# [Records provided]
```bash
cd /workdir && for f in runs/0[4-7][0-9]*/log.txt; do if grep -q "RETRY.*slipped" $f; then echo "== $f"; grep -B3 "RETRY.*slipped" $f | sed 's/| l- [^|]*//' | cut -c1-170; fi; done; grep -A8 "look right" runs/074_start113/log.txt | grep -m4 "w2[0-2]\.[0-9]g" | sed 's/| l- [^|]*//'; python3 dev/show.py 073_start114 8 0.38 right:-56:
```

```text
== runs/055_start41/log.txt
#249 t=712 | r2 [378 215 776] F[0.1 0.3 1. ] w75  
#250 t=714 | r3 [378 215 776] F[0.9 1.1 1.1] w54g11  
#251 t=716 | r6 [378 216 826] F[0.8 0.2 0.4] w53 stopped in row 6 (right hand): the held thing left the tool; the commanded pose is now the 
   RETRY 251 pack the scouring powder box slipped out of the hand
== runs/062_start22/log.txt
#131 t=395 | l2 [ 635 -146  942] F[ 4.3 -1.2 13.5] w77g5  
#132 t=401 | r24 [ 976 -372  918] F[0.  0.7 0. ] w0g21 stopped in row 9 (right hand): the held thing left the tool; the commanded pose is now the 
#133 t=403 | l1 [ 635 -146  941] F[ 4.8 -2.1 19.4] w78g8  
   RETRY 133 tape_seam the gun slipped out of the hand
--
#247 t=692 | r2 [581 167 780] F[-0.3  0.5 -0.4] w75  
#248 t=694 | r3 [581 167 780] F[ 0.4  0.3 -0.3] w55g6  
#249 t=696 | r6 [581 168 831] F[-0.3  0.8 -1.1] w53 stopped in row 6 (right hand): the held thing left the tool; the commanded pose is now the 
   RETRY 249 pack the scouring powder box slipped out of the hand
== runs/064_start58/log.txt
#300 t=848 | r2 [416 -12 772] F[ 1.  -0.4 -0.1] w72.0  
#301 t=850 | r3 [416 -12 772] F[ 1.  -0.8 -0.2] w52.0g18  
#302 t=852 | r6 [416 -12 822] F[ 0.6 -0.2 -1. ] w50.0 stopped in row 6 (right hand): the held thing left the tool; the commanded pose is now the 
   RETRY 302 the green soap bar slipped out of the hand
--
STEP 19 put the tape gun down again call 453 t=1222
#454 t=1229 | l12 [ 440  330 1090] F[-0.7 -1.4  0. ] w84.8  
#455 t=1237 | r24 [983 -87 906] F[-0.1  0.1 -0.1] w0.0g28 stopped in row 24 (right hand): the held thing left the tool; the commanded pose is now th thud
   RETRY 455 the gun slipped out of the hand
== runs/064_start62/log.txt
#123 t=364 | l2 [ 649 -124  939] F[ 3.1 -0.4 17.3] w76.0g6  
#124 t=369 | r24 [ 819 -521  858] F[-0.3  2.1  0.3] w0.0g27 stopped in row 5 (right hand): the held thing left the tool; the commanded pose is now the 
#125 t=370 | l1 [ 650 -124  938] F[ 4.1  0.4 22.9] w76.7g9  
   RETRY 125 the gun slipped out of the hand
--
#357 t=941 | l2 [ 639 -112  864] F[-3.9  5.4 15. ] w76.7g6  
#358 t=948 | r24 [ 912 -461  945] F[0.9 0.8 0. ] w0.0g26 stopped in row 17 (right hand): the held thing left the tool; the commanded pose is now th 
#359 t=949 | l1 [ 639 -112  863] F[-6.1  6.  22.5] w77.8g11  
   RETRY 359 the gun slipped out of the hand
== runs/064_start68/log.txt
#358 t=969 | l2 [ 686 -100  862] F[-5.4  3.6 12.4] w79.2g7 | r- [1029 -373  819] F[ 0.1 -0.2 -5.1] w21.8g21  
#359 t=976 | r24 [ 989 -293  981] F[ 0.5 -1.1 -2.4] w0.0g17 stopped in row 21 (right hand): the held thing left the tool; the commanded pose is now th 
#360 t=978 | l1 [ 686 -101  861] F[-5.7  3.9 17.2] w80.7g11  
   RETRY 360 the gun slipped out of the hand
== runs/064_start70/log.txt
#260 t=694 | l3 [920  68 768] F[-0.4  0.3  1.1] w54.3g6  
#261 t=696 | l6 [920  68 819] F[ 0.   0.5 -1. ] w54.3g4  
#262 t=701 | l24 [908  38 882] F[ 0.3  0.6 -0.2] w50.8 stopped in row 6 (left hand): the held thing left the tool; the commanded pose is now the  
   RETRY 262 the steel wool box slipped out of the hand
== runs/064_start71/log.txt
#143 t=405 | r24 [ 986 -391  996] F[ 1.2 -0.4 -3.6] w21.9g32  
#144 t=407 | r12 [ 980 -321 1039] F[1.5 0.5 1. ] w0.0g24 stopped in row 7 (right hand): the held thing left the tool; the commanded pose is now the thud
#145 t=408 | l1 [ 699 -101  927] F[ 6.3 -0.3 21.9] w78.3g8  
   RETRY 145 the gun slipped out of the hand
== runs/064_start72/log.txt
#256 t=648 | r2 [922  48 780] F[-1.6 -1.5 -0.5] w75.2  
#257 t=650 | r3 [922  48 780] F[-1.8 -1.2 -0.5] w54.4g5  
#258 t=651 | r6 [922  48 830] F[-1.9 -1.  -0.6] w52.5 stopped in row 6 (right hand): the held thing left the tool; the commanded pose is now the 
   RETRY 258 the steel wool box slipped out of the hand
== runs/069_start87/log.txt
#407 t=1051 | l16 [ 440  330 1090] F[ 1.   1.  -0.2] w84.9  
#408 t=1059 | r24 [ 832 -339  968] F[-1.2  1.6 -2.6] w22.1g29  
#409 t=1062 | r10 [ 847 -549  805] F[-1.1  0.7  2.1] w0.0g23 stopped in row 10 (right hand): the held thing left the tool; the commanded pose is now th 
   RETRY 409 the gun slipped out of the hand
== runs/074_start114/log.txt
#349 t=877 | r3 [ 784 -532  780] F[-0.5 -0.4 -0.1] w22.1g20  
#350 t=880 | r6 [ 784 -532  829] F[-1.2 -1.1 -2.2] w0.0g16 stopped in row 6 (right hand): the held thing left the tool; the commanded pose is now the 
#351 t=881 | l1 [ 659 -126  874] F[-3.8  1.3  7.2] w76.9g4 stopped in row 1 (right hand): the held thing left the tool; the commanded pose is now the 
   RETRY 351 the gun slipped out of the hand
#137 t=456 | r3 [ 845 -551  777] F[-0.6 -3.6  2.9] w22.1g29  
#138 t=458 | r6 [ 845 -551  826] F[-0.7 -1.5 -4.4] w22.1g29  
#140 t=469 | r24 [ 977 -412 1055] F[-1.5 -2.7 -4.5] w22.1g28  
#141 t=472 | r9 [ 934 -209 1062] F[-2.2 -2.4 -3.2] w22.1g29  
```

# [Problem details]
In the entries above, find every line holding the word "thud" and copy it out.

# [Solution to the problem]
#455 t=1237 | r24 [983 -87 906] F[-0.1  0.1 -0.1] w0.0g28 stopped in row 24 (right hand): the held thing left the tool; the commanded pose is now th thud
#144 t=407 | r12 [ 980 -321 1039] F[1.5 0.5 1. ] w0.0g24 stopped in row 7 (right hand): the held thing left the tool; the commanded pose is now the thud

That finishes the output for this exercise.